Twistyplexing: a new topology for LED multiplexing
by argonblue
Twistyplexing is a new topology that I discovered that improves upon the charlieplexing method of LED multiplexing. It makes it easier to map LED coordinates to pairs of microcontroller pins using modular arithmetic. It also eases construction and debugging.
Various authors have written about charlieplexing as a way to drive a large number of LEDs using a small number of microcontroller pins. A typical presentation for a charlieplexed rectangular matrix starts with an ordinary row-column multiplexed matrix and replaces each LED on the major diagonal with a short circuit. To restore the matrix to a rectangular form, this approach shifts the upper triangle left by one column.

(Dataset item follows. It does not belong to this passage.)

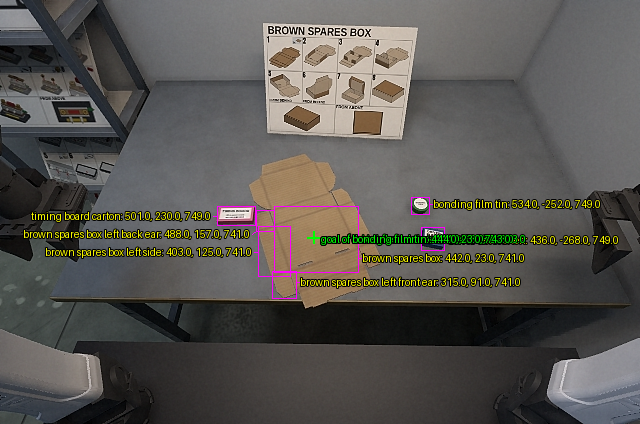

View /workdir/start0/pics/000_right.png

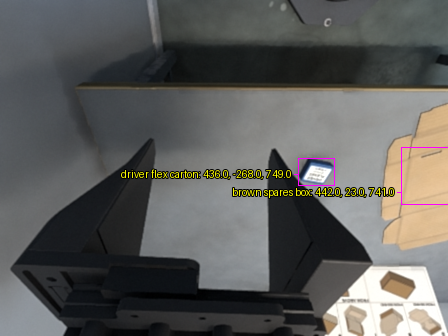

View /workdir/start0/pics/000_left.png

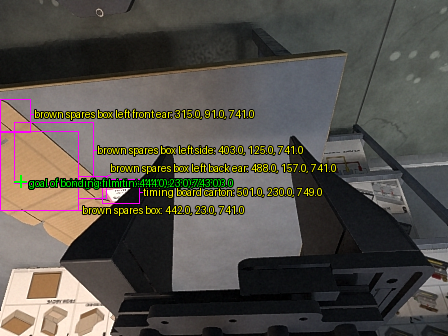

In the following description, each matrix uses a common cathode wire for each row, regardless of the rest of the matrix topology. An ordinary 5×5 row-column multiplexed LED matrix looks like this:
This is an ordinary row-column multiplex with five rows and five columns, with each LED on the major diagonal replaced with a short circuit:
Now that each row is connected to a corresponding column, a circuit needs only five microcontroller pins to drive this matrix, assuming line drivers with individually selectable high-impedance states (tri-state). The layout, however, is missing a diagonal line of LEDs. Here are the pin numbers for the anode of each LED, with “X” representing a location where a short circuit between a row wire and a column wire takes the place of an LED:
row 0: X 1 2 3 4 row 1: 0 X 2 3 4 row 2: 0 1 X 3 4 row 3: 0 1 2 X 4 row 4 : 0 1 2 3 X
Shifting the upper right triangle left by one column removes the diagonal gap in the layout, but leaves gaps in the wiring:
Each column wire now “jogs” sideways by one column as it passes the location of the missing major diagonal. The anode pin numbers are:
row 0: 1 2 3 4 row 1: 0 2 3 4 row 2: 0 1 3 4 row 3: 0 1 2 4 row 4: 0 1 2 3
There is a gap in the pin number sequence for the LEDs in each row. That makes it somewhat more difficult to use modular arithmetic to determine what pair of pins to use to light up a given LED. Most authors of charlieplex software resort to using lookup tables to map LED coordinates to pin numbers.
I had the idea that since there is a gap in the pin number sequence, why not twist or shift each row so that the gap falls “out of frame”? The result is that the sequence of each row’s anode pin assignments is a length N-1 subsequence of a cyclic permutation of the sequence of integers from 0 to N-1. The anode pin number assignments now look like:
row 0: 1 2 3 4 row 1: 2 3 4 0 row 2: 3 4 0 1 row 3: 4 0 1 2 row 4: 0 1 2 3
The circuit schematic looks like:
The common cathode wires are still rows, but the common anode wires are now diagonals. The anode pin number for an LED is now simply anode = (row + column + 1) % N. That’s two additions and one remainder operation. (The remainder operation obviously becomes an even cheaper bitmask operation if N is a power of 2.) There’s no need to spend precious microcontroller memory on tables of pin pairs.
Constructing a twistyplexed matrix is easier than constructing a charlieplexed matrix, because each common anode wire is a diagonal wire, instead of a vertical wire with a sideways jog in the middle. Debugging is easier, because all LEDs that share a common anode wire lie in a straight line (possibly wrapped around toroidally).
To be fair, there is a way to use modular arithmetic to map LED coordinates to pin numbers with the traditional charlieplexed matrix, but it requires more operations and is somewhat trickier to implement. A slightly different topology by McLaren in the comments to this Instructable still tries to maintain the ordinary row-column matrix structure, while inserting a single diagonal “floating row”, which would still lead to complications in pin mapping.
[…] something I’ve been working on that is an example of the twistyplexing […]
Did it work?
Hi Tom. Very interesting article and method. Thank you.
I don’t think the pin mapping for my “floating row” topology is any more complicated than the pin mapping for your “twistyplexing” topology, and may actually be less complicated. For example, when wiring up Charlieplexed 7-segment displays.
Also, I suspect ‘twistyplexing’ may actually have more computational overhead than the “floating row” method. Unless I’m mistaken, to turn any individual LED on or off, you’d need to calculate “row = led_number / 4”, “column = led_number % 4”, and then “anode_pin = (row + column + 1) % 5”. By comparison, the “floating row” method maps row and column directly to I/O pins and requires “row = led_number / 4”, “column = led_number % 4”, and a simple comparison to select the floating row pin; “if(column == row) row = 4” (where ‘4’ is the float pin).